This weekend delivered a tale of two cryptocurrencies. While Ethereum surged over 10% to smash its all-time high near $4,900, Bitcoin struggled to break past $117,000. This divergence left many investors wondering: why did BTC miss the rally? On-chain data and market metrics point to three clear reasons for Bitcoin’s underwhelming performance.

1. Weak Institutional Demand on Coinbase
A key indicator of U.S. institutional appetite, the Coinbase Premium Index, fell to its lowest level since August 1. This metric measures the price difference between Coinbase Pro (institutional-heavy) and Binance (retail-heavy).

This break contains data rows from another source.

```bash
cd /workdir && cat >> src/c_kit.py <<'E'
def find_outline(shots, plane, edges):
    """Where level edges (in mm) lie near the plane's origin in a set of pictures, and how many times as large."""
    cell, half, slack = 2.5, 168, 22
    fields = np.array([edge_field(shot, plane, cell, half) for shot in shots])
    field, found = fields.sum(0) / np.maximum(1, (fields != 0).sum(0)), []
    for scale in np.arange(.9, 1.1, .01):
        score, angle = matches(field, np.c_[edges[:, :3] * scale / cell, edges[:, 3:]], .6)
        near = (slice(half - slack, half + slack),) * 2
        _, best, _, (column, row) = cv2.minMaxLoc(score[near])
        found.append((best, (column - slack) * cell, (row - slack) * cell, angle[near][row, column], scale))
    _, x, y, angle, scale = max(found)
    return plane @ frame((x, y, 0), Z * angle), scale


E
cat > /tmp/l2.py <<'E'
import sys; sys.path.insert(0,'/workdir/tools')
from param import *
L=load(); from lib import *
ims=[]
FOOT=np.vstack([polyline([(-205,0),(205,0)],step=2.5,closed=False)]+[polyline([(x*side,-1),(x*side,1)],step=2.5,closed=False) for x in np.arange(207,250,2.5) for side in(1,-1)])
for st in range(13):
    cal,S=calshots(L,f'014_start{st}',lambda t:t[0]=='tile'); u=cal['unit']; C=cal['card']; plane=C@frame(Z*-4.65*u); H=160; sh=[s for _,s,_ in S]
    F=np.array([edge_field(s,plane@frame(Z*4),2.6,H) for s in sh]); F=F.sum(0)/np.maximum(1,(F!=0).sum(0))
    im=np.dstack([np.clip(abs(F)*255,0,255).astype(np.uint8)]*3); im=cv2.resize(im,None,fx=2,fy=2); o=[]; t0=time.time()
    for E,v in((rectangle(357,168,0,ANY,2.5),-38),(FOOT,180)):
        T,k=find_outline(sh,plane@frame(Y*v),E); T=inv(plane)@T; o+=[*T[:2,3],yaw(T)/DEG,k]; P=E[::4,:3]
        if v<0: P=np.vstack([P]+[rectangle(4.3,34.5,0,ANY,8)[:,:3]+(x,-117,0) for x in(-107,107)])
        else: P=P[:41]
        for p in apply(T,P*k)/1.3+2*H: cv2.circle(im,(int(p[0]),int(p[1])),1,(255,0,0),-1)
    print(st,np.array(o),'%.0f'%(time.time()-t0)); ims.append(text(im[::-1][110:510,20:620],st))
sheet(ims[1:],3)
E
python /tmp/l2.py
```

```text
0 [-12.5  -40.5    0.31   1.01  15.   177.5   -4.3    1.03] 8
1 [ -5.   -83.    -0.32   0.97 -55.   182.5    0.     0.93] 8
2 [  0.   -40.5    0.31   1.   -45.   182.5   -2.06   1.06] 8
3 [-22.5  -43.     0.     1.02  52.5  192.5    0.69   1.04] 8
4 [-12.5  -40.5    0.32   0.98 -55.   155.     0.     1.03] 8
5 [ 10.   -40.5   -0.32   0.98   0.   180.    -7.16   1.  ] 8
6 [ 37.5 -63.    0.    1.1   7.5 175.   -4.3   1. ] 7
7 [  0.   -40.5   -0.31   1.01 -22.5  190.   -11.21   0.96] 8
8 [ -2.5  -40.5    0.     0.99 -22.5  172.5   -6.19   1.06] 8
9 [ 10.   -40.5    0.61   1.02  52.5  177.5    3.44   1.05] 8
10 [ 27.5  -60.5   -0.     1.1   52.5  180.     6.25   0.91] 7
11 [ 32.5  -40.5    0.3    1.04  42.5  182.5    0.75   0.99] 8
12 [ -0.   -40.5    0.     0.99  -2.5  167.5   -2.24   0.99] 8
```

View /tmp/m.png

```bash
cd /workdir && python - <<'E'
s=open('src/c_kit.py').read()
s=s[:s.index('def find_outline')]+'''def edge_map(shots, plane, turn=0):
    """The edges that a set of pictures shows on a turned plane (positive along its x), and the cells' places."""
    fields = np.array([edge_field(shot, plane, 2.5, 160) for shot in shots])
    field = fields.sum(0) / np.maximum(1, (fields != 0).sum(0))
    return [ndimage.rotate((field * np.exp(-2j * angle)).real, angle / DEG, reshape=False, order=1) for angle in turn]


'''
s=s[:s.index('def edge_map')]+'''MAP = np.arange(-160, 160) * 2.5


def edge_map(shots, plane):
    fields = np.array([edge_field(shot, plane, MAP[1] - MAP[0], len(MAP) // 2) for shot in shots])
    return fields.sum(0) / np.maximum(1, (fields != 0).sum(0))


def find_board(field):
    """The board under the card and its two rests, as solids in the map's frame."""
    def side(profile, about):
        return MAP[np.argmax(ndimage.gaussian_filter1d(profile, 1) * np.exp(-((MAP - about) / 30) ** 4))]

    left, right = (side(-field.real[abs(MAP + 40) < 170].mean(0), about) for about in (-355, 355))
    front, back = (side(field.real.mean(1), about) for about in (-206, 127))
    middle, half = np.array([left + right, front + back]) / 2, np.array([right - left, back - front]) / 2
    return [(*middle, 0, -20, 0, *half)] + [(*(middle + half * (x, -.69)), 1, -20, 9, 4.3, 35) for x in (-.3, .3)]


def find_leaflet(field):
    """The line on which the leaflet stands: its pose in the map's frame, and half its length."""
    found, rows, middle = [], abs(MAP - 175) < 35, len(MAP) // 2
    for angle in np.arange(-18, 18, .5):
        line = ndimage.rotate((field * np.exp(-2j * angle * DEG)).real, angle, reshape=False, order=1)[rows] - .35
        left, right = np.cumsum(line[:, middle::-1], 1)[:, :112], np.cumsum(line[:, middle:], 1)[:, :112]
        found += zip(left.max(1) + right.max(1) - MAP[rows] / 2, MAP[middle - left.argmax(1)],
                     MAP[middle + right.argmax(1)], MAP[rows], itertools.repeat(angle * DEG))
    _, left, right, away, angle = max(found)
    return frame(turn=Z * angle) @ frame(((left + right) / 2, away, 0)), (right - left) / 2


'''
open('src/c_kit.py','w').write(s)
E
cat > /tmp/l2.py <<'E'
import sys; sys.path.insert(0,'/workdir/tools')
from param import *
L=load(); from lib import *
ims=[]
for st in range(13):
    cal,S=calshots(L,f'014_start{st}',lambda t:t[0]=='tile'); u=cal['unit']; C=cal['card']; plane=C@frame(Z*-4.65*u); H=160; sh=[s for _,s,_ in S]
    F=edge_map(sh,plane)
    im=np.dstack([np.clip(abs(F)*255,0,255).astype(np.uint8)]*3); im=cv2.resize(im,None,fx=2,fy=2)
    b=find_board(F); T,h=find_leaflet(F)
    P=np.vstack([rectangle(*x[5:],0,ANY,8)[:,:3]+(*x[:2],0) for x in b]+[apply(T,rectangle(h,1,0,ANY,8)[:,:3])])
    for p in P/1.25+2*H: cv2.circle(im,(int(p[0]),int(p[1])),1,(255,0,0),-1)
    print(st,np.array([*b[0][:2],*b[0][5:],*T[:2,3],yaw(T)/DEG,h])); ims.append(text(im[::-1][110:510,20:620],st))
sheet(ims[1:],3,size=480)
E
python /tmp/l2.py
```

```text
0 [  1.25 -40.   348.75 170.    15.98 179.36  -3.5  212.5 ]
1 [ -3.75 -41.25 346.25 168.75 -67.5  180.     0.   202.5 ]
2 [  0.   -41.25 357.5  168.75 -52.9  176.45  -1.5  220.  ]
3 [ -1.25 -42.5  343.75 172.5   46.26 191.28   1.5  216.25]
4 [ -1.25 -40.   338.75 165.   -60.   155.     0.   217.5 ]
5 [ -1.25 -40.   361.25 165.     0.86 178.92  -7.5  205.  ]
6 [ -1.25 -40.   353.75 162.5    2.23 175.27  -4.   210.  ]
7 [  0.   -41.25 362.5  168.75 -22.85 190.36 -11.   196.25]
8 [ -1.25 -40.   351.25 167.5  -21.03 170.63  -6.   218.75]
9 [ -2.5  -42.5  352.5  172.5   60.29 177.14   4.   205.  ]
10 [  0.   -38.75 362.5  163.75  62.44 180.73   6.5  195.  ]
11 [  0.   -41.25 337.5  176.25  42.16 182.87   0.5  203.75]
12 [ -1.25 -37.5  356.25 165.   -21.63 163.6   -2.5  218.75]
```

When it trends near zero, it signals a critical problem: American whales aren’t buying. The data suggests that while retail traders were active, the large corporate investors who typically drive major Bitcoin rallies remained on the sidelines this week. Their hesitation created a significant lack of buying pressure at a crucial time.
2. Bitcoin ETFs Saw a Full Week of Outflows
The story from the ETF market was even more telling. For the entire week, Bitcoin ETFs failed to record a single day of net inflows.

- Bitcoin ETFs: $1.2 billion in outflows over 6 consecutive days.
- Ethereum ETFs: $337 million in inflows on Friday alone.
This massive divergence shows a clear rotation of capital from Bitcoin into Ethereum and other altcoins following Fed Chair Powell’s dovish comments. Without the steady support of ETF inflows, Bitcoin’s price ascent lacked its most powerful engine.
3. A Massive $3 Billion Resistance Wall
Derivatives data reveals a formidable barrier. A $3 billion cluster of short positions is concentrated at the $117,800 price level. This represents nearly half of all active downside bets.

This creates a powerful incentive for traders to sell at that level to protect their short positions, effectively creating a ceiling. Bitcoin’s rejection from its intraday high of $117,370 aligns perfectly with this resistance wall, showing how derivative markets can actively cap price growth.
Bitcoin Price Prediction: What’s Next?

Given these three headwinds, a clean break above $120,000 seems unlikely in the immediate term without a fresh catalyst.
- Bullish Scenario: A decisive close above $118,000 could trigger a short squeeze, potentially propelling BTC toward $123,000.
- Bearish Scenario: If Bitcoin fails to hold $113,500 as support, a retracement toward $110,000 becomes likely.
For now, Bitcoin appears poised to consolidate between $113,500 and $118,000 until institutional demand returns or the massive resistance wall is broken.